More than once while switching between news channels, have I been fooled by Yogi Adityanath’s devious, deceptive trick. What appears to be a news story about the ‘extraordinary’ success of his government in dealing with Covid is not a news story at all, but you only find this out if you spot ‘impact feature’ written in an obscure corner. The first time I came upon this deceitful self-promotion film was when pictures of corpses floating in the Ganga first appeared. Soon after came reports by some of the world’s best reporters of shallow graves on the river’s sandy banks and proof from crematorium data that the Yogi government was lying about the death toll. Through it all, the Chief Minister continued to calmly tell lies about how 70 teams were wandering in the villages and going house-to-house to test for Covid. He lied brazenly about there being no shortage of beds or oxygen in his hospitals, and now the latest version of his propaganda film claims that Uttar Pradesh is vaccinating its huge population faster than any other state.

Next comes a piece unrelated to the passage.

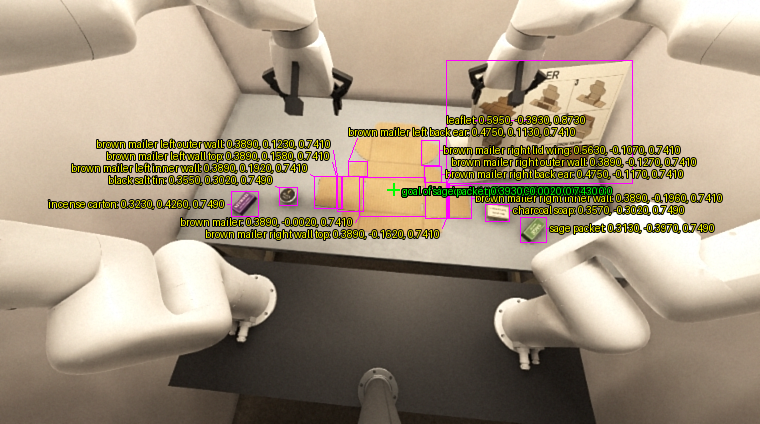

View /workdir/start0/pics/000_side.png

When I listened to the Prime Minister’s speech last week, I saw him make a similar attempt to use denial to distract from reality. Modi began by saying that till he took office in 2014 only 60 per cent of India had been vaccinated. If this were true, we would not have been able to eliminate smallpox and polio. He then declared that he first changed his vaccination policy at the request of chief ministers and was taking charge of vaccine procurement once more because state governments had failed. The truth is that when it was discovered at the height of the second Covid wave that India was desperately short of vaccines, his Vaccination Task Force hastily passed the problem onto state governments. Why nobody in this task force has been sacked yet is a question that this column has asked before and will continue to ask till heads roll.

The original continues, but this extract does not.